One of the issues we confront with new clients is the difficulty in getting information from one segment or division of your business to another. Data “silos” are extremely common, with unnecessary or unhelpful barriers between groups creating the kind of friction that diminishes your ability to achieve goals. That can mean difficulty in getting your Malaysian warehouse to share information with your call center in Nashville or still not being able to get Kevin from sales to give you the PowerPoint he’s been “almost finished with” for about four weeks.

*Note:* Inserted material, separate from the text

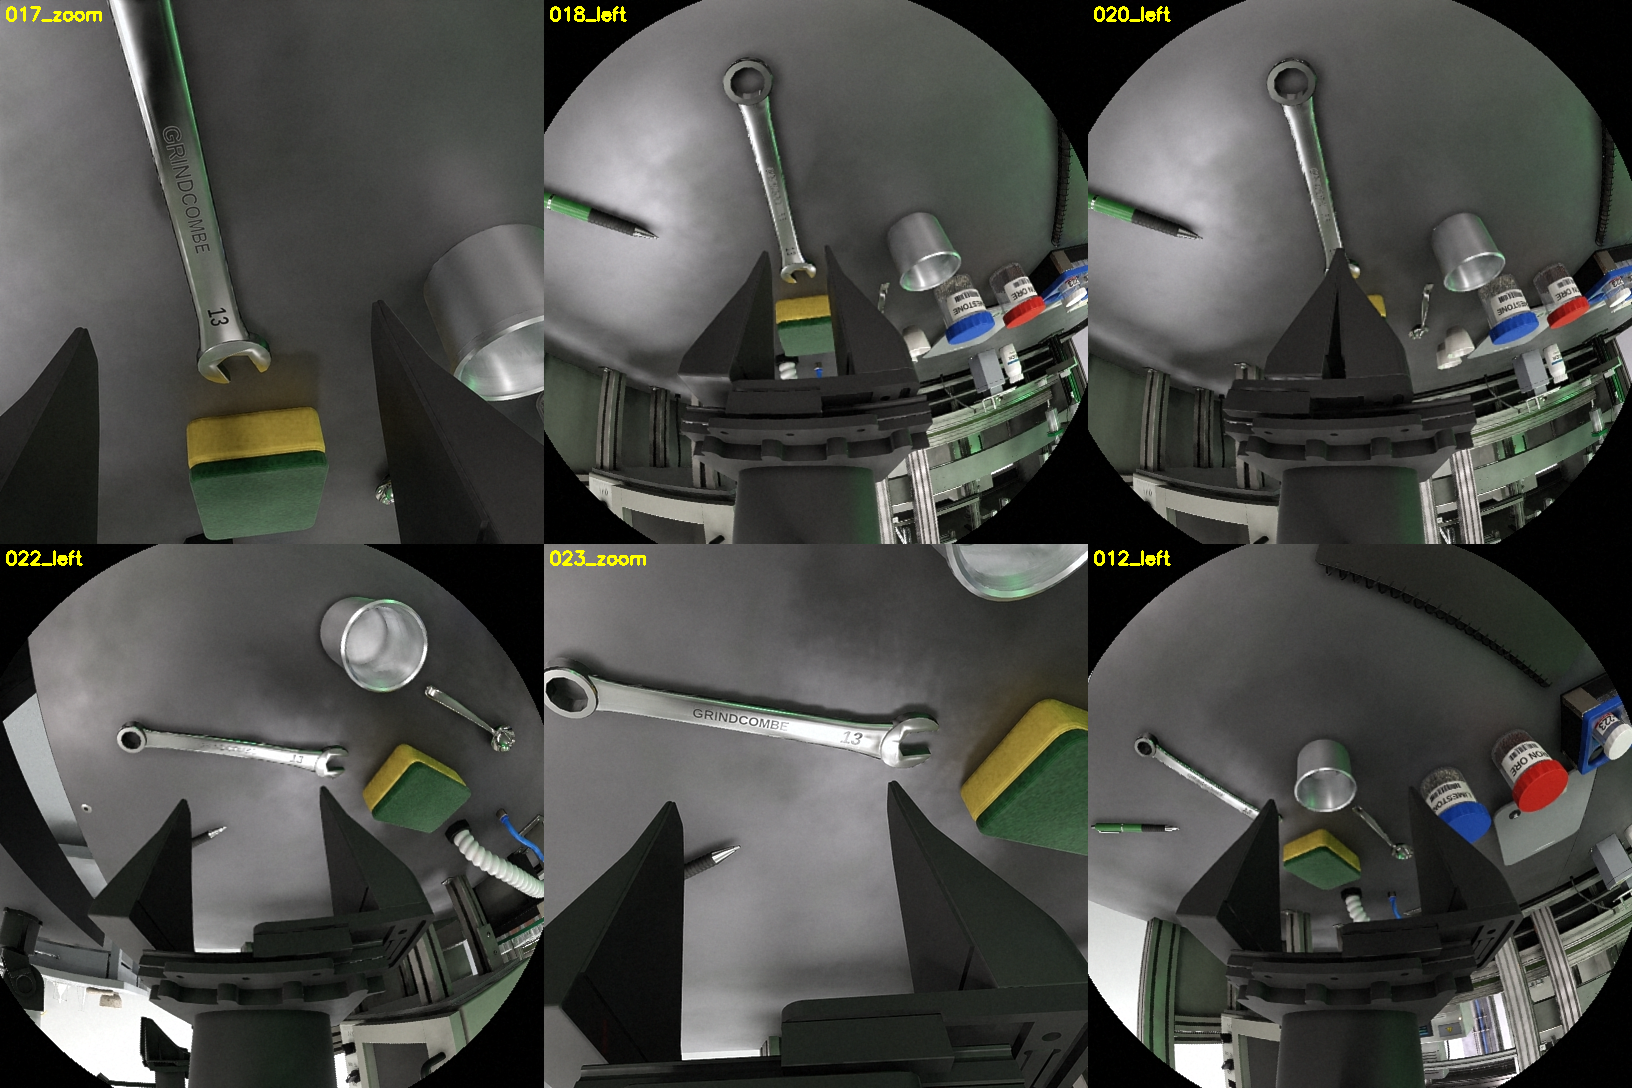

This problem is almost always institutional, rather than technological. What I mean is that it’s not terribly difficult to identify platforms that allow for meaningful collaborating and sharing of information across groups. Frankly, even if you don’t invest in a single, cross-departmental platform, focusing on interoperability and communication can accomplish the same ends: limiting siloing of information and unlocking the potential of multiple data use-cases for all groups in your business. It’s the people who make it difficult, and not usually the data.
Why? Any number of reasons, but there are a few standard-issue responses that one encounters the most frequently. You’ve probably heard, or said, one of the following excuse types:
- Newton’s Second Law – “This is the way we’ve always done things, changing things now would require an enormous amount of time and energy.”
- The Wreck of the Edmund Fitzgerald – “Our situation is the result of unique environmental factors that could not have been foreseen, but which now cannot be changed.”
- The “This is Fine” Dog – “We already have GChat and Slack, we’re already communicating well.”
- The Debbie Downer – “I heard about a company that tried to implement these kinds of changes and they were bankrupt in six weeks.”
How do you combat these thought processes? The best demonstration of why data fiefdoms are a bad idea is showing teams how data sharing is a good one. We provide a good example of this in Data Leverage, referring to an interview Steve Yegge gave about his time at Amazon. Amazon’s meteoric rise from simple bookseller to the world’s general store is impressive, to be sure, but it wasn’t driven by deciding to sell batteries and milk rather than just paperbacks. In fact, it’s Amazon Web Services that truly propelled Amazon’s growth, and the reason for that is the internal data-sharing protocols Bezos established (and by “established” we mean “ordained from on high.”)
In 2002, Bezos sent a memo to all of the company’s division leaders, and Yegge describes it as follows:
1) All teams will henceforth expose their data and functionality through service interfaces.
2) Teams must communicate with each other through these interfaces.
3) There will be no other form of interprocess communication allowed: no direct linking, no direct reads of another team’s data store, no shared-memory model, no back-doors whatsoever. The only communication allowed is via service interface calls over the network.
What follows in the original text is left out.